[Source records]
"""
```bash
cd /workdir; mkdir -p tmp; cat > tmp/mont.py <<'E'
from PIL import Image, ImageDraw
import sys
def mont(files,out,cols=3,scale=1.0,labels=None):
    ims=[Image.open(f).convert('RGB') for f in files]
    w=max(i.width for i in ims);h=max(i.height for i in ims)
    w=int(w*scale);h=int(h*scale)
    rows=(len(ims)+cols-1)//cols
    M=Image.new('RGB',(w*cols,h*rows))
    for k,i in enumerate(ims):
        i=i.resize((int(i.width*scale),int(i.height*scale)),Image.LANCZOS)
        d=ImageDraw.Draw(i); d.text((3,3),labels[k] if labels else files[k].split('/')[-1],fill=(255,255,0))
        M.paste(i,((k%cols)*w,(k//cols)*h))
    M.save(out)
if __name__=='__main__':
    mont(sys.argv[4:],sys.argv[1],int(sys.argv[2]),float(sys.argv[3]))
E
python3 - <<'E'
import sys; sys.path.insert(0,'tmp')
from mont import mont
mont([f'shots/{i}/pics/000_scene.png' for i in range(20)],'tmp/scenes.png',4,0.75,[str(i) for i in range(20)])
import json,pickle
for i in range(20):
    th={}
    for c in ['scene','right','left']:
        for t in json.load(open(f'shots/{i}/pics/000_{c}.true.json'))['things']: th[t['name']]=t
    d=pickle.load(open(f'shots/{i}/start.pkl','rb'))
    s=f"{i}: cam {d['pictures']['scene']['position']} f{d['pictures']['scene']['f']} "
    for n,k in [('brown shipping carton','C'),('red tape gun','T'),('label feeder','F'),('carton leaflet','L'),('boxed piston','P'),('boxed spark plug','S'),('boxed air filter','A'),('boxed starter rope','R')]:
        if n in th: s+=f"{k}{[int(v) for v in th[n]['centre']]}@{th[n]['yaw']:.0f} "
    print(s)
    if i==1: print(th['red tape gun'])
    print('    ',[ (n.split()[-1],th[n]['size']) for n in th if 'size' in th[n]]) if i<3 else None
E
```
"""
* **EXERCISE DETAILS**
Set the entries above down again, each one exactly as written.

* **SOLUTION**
```bash
cd /workdir; mkdir -p tmp; cat > tmp/mont.py <<'E'
from PIL import Image, ImageDraw
import sys
def mont(files,out,cols=3,scale=1.0,labels=None):
    ims=[Image.open(f).convert('RGB') for f in files]
    w=max(i.width for i in ims);h=max(i.height for i in ims)
    w=int(w*scale);h=int(h*scale)
    rows=(len(ims)+cols-1)//cols
    M=Image.new('RGB',(w*cols,h*rows))
    for k,i in enumerate(ims):
        i=i.resize((int(i.width*scale),int(i.height*scale)),Image.LANCZOS)
        d=ImageDraw.Draw(i); d.text((3,3),labels[k] if labels else files[k].split('/')[-1],fill=(255,255,0))
        M.paste(i,((k%cols)*w,(k//cols)*h))
    M.save(out)
if __name__=='__main__':
    mont(sys.argv[4:],sys.argv[1],int(sys.argv[2]),float(sys.argv[3]))
E
python3 - <<'E'
import sys; sys.path.insert(0,'tmp')
from mont import mont
mont([f'shots/{i}/pics/000_scene.png' for i in range(20)],'tmp/scenes.png',4,0.75,[str(i) for i in range(20)])
import json,pickle
for i in range(20):
    th={}
    for c in ['scene','right','left']:
        for t in json.load(open(f'shots/{i}/pics/000_{c}.true.json'))['things']: th[t['name']]=t
    d=pickle.load(open(f'shots/{i}/start.pkl','rb'))
    s=f"{i}: cam {d['pictures']['scene']['position']} f{d['pictures']['scene']['f']} "
    for n,k in [('brown shipping carton','C'),('red tape gun','T'),('label feeder','F'),('carton leaflet','L'),('boxed piston','P'),('boxed spark plug','S'),('boxed air filter','A'),('boxed starter rope','R')]:
        if n in th: s+=f"{k}{[int(v) for v in th[n]['centre']]}@{th[n]['yaw']:.0f} "
    print(s)
    if i==1: print(th['red tape gun'])
    print('    ',[ (n.split()[-1],th[n]['size']) for n in th if 'size' in th[n]]) if i<3 else None
E
```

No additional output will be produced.